1. In a multiphase vacuum capacitor switch having a supporting base; a plurality of vacuum interrupters each of which has a pair of separable contacts one of which is stationary and the other of which is movable into and out of engagement with said stationary contact; a grounding contact associated with each vacuum interrupter, said grounding contact being supported by its associated vacuum interrupter and in electrical conducting relationship with the movable contact of the vacuum interrupter; a grounded contact rod for each of said vacuum interrupters, said grounded contact rods being carried by said supporting base in position to engage with an associated grounding contact; operating means connected to said grounding contact rods for effecting the simultaneous movement of said grounding contact rods; and, a single actuator connected to said operating means for effecting operation of said operating means.

2. In a multiphase vacuum capacitor switch having a supporting base; a plurality of vacuum interrupters carried by said supporting base in vertical parallel array, said interrupters each having a pair of separable contacts, one of which is stationary, and the other of which is axially movable into and out of engagement with the associated stationary contact; a plurality of grounding switches carried by said supporting base, said grounding switches each having a contact carried by an associated vacuum interrupter externally thereof, said contact having an electrical conducting connection with the movable contact of its associated vacuum interrupters, said grounding switches each also having a movable grounded contact rod carried by said supporting base for movement into and out of engagement with the associated contact carried exteriorly of the vacuum interrupter; a rack formed on each grounded contact rod; a gear rotatably carried by said supporting base for each grounded contact rod, said gears being disposed in meshed engagement with an associated grounded contact rod rack; drive means interconnecting all of said gears in a manner that rotation of one of said gears will effect rotation of all of said gears simultaneously; and, actuating lever means connected to one of said gears to effect its rotation for engaging or disengaging said grounded contact rOds with the associated contacts carried by said vacuum interrupters exteriorly thereof.

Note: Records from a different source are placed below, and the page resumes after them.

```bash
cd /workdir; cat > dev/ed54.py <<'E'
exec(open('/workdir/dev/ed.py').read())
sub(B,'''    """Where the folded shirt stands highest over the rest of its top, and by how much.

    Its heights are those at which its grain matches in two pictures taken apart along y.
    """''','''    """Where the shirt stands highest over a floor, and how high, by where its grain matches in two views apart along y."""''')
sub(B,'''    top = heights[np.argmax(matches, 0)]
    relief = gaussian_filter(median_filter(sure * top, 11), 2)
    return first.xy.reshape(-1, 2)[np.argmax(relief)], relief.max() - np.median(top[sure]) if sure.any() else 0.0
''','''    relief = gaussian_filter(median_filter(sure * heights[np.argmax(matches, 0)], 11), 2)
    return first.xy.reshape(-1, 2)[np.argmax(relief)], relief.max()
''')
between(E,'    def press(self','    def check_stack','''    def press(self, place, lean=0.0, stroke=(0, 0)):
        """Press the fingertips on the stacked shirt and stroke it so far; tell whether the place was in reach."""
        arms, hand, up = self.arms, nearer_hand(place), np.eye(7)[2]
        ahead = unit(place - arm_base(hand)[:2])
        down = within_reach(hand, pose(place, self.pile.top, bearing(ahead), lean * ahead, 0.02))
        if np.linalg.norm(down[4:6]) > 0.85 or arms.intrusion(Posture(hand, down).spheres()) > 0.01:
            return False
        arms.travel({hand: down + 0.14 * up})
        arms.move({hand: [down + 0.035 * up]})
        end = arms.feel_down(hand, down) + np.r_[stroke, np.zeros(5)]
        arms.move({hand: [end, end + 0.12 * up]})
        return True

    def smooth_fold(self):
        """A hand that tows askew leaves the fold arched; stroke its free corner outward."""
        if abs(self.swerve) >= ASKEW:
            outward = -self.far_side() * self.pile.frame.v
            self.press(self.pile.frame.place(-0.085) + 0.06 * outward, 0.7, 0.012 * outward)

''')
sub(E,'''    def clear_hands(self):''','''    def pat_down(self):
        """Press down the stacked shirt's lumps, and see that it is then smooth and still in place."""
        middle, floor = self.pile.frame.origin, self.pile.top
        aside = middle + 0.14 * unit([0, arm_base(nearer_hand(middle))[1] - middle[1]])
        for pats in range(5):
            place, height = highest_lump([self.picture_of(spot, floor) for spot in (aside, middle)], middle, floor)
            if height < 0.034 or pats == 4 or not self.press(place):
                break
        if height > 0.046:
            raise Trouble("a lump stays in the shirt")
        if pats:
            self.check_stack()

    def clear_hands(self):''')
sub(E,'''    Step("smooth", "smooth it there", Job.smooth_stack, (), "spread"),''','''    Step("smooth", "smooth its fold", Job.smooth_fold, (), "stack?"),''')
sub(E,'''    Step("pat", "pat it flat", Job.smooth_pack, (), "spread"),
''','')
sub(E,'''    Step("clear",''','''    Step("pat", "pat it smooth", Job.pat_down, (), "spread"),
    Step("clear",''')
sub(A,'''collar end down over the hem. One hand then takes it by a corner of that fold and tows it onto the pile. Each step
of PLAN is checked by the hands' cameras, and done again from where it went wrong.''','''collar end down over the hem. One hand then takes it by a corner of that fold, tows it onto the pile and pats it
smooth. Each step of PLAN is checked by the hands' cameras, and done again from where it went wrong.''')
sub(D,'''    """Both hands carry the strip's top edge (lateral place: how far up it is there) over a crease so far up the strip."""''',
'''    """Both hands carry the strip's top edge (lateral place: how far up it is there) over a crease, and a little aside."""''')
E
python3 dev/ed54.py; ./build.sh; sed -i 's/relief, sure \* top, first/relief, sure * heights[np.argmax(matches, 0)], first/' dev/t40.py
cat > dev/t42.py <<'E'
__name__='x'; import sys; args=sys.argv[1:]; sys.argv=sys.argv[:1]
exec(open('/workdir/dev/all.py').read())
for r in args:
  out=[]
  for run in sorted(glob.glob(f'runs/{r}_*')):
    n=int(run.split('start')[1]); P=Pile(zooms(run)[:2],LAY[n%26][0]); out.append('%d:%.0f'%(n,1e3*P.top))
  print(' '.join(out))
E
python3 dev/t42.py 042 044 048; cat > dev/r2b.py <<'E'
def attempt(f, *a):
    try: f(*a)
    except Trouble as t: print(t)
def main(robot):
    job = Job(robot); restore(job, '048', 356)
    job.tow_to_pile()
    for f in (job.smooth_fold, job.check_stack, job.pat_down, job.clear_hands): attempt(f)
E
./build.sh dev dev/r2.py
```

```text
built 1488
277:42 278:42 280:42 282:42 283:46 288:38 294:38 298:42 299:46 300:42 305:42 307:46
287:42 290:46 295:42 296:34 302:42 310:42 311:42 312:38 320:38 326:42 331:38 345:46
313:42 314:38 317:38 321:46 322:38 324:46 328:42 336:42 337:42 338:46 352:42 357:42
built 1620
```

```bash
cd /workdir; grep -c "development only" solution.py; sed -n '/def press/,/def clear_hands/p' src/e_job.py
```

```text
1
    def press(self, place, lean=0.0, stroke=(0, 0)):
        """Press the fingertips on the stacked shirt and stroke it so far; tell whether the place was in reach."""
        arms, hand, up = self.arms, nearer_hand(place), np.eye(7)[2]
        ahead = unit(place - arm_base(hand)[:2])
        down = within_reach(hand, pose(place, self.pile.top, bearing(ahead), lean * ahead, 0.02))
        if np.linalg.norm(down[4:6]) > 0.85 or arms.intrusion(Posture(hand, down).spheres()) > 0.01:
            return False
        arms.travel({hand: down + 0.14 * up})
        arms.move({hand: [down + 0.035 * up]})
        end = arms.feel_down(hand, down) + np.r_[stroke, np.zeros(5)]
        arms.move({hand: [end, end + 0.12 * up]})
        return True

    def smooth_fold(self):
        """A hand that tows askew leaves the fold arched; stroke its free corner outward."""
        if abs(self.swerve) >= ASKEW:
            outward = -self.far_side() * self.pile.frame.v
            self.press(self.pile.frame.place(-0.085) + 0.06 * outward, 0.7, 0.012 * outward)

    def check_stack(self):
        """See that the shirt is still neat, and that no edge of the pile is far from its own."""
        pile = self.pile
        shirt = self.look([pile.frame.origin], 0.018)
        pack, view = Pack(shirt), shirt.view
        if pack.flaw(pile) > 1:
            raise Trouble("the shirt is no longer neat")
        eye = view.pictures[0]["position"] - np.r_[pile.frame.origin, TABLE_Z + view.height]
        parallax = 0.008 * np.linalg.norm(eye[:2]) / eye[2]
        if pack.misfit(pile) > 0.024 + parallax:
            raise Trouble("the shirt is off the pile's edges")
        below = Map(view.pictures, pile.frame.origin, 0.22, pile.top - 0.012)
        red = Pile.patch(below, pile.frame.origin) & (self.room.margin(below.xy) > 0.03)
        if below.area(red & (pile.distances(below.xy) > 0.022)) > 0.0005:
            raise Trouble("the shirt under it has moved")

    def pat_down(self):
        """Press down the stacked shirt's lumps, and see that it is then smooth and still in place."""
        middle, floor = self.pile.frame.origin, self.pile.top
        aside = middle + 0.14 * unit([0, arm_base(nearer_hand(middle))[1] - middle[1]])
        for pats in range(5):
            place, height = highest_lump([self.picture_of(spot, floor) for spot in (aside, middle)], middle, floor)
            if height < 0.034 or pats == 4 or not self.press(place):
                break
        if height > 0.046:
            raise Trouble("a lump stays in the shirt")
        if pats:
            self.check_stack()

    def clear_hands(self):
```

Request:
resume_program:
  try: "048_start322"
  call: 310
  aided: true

3. In a multiphase vacuum capacitor switch comprising: a grounded supporting base; multiple spaced apart insulators mounted on said supporting base; a vacuum interrupter mounted on each of said insulators; a stationary contact and a movable contact supported within each of said vacuum interrupters for make-and-break engagement; a first terminal for each of said vacuum interrupters, said first terminals being secured to the upper free end of an associated vacuum interrupter in electrical connection with an associated stationary contact; a second terminal for each of said vacuum interrupters, said second terminals being secured to the lower end of said associated vacuum interrupters in electrical connection with an associated movable contact; a grounding switch for each vacuum interrupter carried by said supporting base in operative association therewith, each of said grounding switches includes a resilient grounding contact and a grounded contact rod that is engageable with said grounding contact, said grounding contact being mounted on said second terminal in electrical relationship therewith and in position to receive said contact rod, said contact rod is supported to said supporting base for axial movement into and out of engagement with said grounding contact; means for operating said grounding switches including a rack formed on each of said contact rods and a gear rotatably supported by said supporting base and in engagement with an associated rack; and, a single means for effecting the rotation of said gears for moving said contact rods simultaneously into and out of engagement with their associated grounding contacts.